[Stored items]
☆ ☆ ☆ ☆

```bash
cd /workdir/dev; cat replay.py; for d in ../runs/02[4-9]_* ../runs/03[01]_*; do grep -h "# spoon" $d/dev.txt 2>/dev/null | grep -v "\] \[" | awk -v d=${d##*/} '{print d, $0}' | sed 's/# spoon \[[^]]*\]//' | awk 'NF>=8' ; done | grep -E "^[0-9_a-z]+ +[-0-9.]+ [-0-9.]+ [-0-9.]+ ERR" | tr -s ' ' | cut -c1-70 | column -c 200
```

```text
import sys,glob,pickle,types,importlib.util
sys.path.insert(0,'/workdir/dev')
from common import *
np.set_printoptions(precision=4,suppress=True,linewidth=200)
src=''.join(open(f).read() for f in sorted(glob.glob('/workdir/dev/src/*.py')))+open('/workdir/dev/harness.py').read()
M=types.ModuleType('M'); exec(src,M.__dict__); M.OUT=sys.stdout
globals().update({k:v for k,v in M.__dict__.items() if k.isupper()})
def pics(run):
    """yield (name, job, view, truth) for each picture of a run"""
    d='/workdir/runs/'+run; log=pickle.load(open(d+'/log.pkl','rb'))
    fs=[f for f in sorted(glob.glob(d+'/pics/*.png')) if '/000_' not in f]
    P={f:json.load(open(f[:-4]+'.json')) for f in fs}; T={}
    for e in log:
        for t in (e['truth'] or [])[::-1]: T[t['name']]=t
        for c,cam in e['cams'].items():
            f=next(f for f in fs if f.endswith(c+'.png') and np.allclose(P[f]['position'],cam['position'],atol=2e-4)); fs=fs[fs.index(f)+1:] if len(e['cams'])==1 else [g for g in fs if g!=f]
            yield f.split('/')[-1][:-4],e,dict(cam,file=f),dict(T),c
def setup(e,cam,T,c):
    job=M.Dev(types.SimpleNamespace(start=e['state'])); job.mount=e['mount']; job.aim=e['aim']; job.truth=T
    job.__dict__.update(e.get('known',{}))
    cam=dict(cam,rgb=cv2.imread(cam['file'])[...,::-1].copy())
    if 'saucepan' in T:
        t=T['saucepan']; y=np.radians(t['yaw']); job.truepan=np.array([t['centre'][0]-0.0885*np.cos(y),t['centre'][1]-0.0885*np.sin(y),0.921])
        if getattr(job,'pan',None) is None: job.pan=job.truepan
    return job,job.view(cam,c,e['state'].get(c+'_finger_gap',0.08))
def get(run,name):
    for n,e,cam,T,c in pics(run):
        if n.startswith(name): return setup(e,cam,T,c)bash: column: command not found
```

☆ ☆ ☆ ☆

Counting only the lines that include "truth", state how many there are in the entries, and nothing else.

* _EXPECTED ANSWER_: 3